Bild: Das Zeitfenster zur Rettung von Menschen aus Afghanistan schließt sich
Tausende Demonstrierende gehen in Deutschland auf die Straße, um für eine
Aufnahme von gefährdeten Menschen aus Afghanistan zu protestieren. Sie
haben gute und richtige Gründe: Es kann nicht angehen, dass nur diejenigen
eine Aufnahme finden, die als Ortskräfte der Bundeswehr geholfen haben. Die
Taliban bedrohen Frauenrechtlerinnen und Journalisten, Menschenrechtler,
Entwicklungshelfer, Demokratinnen und überhaupt alle, die sich den
Vorstellungen einer islamistischen Gesellschaft entgegenstellen.
All diesen [1][Menschen Schutz zu gewähren], ist das Mindeste, was die
demokratischen Staaten nach dem Afghanistan-Desaster jetzt leisten müssen,
wenn ihre Vorstellungen von Menschenrechten mehr als nur das Papier wert
sein sollen. Die Zahl dieser Schutzsuchenden zählt nach Hunderttausenden –
und nicht nach der begrenzten Zahl, die tatsächlich ausgeflogen werden
soll. Wie aber kann das bewerkstelligt werden?
Soll man all diejenigen ausfliegen, die in die Nähe des Flughafens von
Kabul gekommen sind in der Hoffnung, irgendwie das Land zu verlassen?

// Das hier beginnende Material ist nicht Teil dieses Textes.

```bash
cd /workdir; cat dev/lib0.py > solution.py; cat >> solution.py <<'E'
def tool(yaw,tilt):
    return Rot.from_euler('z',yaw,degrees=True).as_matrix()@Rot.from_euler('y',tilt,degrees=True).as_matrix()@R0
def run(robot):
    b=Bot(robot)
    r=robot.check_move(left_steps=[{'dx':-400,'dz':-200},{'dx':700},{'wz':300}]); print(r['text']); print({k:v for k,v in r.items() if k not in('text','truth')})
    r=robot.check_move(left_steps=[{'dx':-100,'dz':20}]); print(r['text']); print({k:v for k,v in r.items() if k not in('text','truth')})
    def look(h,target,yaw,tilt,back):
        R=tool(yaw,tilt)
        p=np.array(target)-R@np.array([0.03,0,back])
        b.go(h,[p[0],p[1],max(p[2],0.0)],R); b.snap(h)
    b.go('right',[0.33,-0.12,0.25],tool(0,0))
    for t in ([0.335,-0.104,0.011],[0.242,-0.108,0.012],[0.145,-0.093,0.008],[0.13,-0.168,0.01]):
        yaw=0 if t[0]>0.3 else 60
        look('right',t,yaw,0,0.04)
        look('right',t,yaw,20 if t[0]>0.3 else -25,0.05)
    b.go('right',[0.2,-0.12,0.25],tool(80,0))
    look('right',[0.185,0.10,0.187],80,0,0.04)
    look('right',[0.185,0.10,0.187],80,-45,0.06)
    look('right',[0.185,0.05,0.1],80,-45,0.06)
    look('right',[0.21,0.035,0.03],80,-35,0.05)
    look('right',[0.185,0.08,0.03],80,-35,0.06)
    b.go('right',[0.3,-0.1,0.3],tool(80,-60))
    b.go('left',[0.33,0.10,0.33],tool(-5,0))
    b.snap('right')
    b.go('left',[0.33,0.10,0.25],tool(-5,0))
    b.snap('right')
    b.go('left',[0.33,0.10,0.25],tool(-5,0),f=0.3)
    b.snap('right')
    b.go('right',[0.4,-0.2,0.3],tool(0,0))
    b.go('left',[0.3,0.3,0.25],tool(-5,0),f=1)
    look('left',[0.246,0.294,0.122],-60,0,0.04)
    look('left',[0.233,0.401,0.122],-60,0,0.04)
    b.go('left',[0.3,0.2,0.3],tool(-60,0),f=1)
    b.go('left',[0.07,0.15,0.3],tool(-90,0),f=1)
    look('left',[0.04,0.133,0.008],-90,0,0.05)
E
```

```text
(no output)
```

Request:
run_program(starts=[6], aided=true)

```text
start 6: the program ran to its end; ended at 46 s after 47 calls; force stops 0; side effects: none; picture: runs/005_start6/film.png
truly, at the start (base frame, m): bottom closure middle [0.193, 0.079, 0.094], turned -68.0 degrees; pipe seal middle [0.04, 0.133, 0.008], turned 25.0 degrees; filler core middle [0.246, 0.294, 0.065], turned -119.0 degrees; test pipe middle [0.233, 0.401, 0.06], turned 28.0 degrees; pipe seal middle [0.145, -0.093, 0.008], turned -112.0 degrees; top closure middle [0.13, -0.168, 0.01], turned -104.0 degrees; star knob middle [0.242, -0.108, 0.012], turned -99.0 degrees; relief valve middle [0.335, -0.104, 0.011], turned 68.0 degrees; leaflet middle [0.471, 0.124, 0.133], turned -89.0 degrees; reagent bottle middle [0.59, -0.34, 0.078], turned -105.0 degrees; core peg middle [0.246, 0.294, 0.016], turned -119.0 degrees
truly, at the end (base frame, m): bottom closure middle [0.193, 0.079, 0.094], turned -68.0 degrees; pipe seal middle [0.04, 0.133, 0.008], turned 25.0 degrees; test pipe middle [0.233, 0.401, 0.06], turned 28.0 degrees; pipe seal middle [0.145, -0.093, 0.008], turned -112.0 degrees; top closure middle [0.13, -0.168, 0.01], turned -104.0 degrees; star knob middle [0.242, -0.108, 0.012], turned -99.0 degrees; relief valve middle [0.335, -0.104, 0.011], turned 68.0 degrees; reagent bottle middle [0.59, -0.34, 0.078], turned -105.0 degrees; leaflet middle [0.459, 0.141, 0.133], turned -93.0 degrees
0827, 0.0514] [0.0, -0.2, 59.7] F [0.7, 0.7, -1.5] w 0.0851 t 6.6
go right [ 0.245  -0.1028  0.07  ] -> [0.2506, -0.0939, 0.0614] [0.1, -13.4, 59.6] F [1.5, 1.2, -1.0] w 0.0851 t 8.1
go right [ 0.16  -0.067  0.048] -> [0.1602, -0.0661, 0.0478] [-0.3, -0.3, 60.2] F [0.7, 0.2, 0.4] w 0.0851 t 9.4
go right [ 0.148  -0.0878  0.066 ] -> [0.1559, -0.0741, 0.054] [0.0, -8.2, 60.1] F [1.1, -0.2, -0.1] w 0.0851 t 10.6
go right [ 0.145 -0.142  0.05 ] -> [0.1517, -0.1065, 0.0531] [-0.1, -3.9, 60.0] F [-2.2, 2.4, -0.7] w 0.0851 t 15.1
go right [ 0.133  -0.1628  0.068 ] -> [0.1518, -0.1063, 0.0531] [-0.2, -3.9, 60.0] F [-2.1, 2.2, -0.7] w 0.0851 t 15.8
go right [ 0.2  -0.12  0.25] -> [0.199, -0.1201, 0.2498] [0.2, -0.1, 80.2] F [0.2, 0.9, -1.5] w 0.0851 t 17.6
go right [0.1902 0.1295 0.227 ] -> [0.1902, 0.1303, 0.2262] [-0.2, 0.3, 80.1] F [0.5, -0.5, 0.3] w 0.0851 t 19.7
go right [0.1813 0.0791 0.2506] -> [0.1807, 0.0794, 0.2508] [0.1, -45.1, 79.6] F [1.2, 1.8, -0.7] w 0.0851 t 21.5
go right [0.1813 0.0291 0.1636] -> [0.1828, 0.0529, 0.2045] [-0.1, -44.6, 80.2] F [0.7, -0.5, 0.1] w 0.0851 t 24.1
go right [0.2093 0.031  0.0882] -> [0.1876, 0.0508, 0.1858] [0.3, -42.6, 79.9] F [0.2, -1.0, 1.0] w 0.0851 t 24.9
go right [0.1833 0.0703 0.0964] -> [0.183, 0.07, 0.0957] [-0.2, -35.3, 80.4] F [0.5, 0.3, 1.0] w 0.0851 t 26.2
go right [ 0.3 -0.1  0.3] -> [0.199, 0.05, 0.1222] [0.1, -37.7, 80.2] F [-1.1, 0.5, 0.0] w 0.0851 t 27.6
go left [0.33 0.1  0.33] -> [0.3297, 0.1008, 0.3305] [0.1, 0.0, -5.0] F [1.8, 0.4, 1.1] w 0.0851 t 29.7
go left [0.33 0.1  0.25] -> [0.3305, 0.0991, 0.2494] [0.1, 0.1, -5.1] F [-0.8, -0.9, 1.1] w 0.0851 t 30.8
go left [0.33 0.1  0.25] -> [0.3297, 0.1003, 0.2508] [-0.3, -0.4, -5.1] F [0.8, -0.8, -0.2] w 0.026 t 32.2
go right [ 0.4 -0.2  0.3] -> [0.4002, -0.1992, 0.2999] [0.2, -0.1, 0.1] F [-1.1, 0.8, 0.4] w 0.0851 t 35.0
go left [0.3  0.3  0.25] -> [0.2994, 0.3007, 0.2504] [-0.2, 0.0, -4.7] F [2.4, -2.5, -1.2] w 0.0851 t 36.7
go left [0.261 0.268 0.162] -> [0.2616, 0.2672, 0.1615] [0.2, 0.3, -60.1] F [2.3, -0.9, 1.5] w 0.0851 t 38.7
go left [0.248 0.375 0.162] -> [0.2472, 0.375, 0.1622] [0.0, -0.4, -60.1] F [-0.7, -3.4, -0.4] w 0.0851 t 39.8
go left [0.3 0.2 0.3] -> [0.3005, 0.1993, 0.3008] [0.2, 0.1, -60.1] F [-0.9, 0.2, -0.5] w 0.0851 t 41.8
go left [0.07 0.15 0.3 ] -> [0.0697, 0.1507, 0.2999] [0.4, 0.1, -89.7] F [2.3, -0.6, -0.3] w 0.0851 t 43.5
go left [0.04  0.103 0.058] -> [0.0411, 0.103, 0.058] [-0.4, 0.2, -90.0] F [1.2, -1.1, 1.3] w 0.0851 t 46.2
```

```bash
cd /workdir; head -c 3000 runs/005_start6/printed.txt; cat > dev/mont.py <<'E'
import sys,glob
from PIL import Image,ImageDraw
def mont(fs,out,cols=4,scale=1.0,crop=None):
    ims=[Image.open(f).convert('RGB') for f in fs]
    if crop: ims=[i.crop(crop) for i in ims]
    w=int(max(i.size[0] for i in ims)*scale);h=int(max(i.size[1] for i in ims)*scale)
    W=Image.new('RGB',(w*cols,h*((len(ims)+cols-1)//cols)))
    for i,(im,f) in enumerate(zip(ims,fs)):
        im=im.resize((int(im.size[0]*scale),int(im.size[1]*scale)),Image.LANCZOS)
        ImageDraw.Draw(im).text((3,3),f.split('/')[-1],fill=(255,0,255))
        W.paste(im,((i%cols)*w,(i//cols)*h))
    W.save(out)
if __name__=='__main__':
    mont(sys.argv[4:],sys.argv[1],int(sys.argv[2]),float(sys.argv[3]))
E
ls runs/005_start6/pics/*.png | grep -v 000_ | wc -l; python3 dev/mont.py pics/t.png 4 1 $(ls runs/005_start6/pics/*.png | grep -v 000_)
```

Oder
ist es sinnvoller, erst einmal die zu retten, die in existenzieller Gefahr
schweben und denen man diese Hilfe versprochen hat? Absehbar ist dabei,
dass sich das Zeitfenster der Hilfe schon bald schließen wird, sei es
aufgrund der Anordnungen der Taliban oder der US-Regierung.
Bei diesem moralischen Dilemma gibt es keine einfache Antwort. Es kann
nicht richtig sein, dass halbleere Maschinen abfliegen, nur weil sich
gerade im Chaos nicht genügend Menschen finden, die einen berechtigten
Anspruch zur Ausreise besitzen. Es wäre aber auch falsch, die am Flughafen
Wartenden aufzunehmen, während für diejenigen, die versteckt auf ihre
Rettung warten, die Zeitspanne für Hilfe verrinnt.
Und es könnte die [2][Lage am Flughafen] endgültig außer Kontrolle bringen,
wenn sich in Kabul herumsprechen würde, dass dort eine Ausreise garantiert
wäre. Es gibt für dieses Dilemma keine moralisch einwandfreie Lösung. Die
in Kabul eingesetzten Bundeswehrsoldaten müssen pragmatisch handeln und
retten, wer zu retten ist. Es ist absehbar, dass nicht alle dringend
Schutzbedürftigen gerettet werden können.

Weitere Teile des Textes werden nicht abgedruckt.